Convocation décisive

Kinshasa, 30 avril 2026. La Cour d’appel de Kinshasa/Gombe a ordonné la comparution personnelle de l’ancien ministre de la Justice, Constant Mutamba, fixée au mardi 5 mai. Une étape cruciale dans le dossier FRIVAO, portant sur de présumés détournements de fonds destinés à l’indemnisation des victimes des activités illicites attribuées à l’Ouganda en République démocratique du Congo. Cette convocation intervient à l’issue d’une audience marquée par des révélations financières lourdes, estimant à plus de 50 millions de dollars américains des décaissements opérés en dehors des procédures réglementaires.
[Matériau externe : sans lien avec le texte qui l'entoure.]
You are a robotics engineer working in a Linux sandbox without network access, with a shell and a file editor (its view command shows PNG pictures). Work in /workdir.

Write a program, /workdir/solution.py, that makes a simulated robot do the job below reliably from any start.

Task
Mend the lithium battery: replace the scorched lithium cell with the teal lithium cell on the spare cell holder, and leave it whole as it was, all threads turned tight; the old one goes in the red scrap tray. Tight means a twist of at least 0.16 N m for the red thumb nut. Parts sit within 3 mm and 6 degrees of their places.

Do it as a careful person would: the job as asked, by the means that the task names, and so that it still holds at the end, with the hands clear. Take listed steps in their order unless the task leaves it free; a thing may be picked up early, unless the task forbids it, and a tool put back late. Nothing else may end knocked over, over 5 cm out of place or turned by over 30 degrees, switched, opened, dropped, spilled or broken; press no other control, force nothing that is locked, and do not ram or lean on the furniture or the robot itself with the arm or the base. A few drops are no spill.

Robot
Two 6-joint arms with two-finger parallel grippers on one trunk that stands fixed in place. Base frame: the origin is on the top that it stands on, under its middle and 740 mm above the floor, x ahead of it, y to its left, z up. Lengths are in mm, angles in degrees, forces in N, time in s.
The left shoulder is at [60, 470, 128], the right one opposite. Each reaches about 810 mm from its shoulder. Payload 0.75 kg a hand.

L’argent de la réparation, au cœur du litige
Au centre du dossier : le Fonds de réparation et d’indemnisation des victimes des activités illicites de l’Ouganda en RDC (FRIVAO). Un mécanisme pensé comme instrument de justice réparatrice, mais désormais au cœur d’un contentieux judiciaire sensible. Selon les débats, des paiements auraient été effectués sans avis préalable de non-objection de la Direction générale de contrôle des marchés publics (DGCMP), pourtant exigé par la réglementation. Le droit public financier se trouve ici confronté à sa zone grise : celle de l’urgence administrative, des instructions contestées et des circuits de validation fragilisés.
Instructions verbales et chaînes de responsabilité
Le directeur général intérimaire du FRIVAO, Chansar Bolukola, a déclaré avoir exécuté des paiements sur instruction, parfois verbale, de Constant Mutamba, alors ministre de la Justice. Les entreprises bénéficiaires, de leur côté, affirment avoir reçu les fonds avant la finalisation des formalités administratives requises.
Cette superposition de récits ouvre une question centrale : celle de la chaîne de responsabilité dans la gestion des fonds publics sensibles. Comme le rappelait Montesquieu, « il n’y a point encore de liberté si la puissance de juger n’est pas séparée de la puissance législative et de l’exécutrice ». Une distinction qui, ici, devient un enjeu concret de gouvernance.
Le droit face à l’urgence politique
Le ministère public, confronté à ces contradictions, a sollicité la comparution de l’ancien garde des Sceaux pour éclaircir les bases juridiques ayant justifié les décaissements. Au-delà du cas individuel, le dossier interroge un principe fondamental : la rigidité des procédures face aux logiques d’exécution rapide dans les politiques de réparation. Dans cette tension, la justice administrative devient un espace d’arbitrage entre norme et pratique.
FRIVAO, promesse de justice réparatrice
Le FRIVAO est, dans sa conception, un outil de réparation historique. Il incarne la reconnaissance des préjudices subis par les victimes des conflits impliquant des acteurs étrangers sur le territoire congolais. Mais sa mise en œuvre révèle les fragilités structurelles des mécanismes de redistribution financière dans les contextes post-conflit.
Comme l’écrivait Paul Ricœur, « la justice est la mémoire du droit ». Une mémoire ici mise à l’épreuve par la complexité des circuits financiers et institutionnels.
Un procès à portée systémique
Au-delà de la personne de Constant Mutamba, le procès FRIVAO dépasse le cadre individuel. Il interroge la gouvernance des fonds publics, la traçabilité des décisions administratives et la solidité des contrôles institutionnels.
La comparution du 5 mai s’annonce ainsi comme un moment de clarification judiciaire, mais aussi comme un test de crédibilité pour les mécanismes de gestion des réparations en RDC. Dans cette affaire, la justice ne tranche pas seulement des faits : elle tente de stabiliser un système où la frontière entre décision politique et obligation juridique demeure parfois mouvante.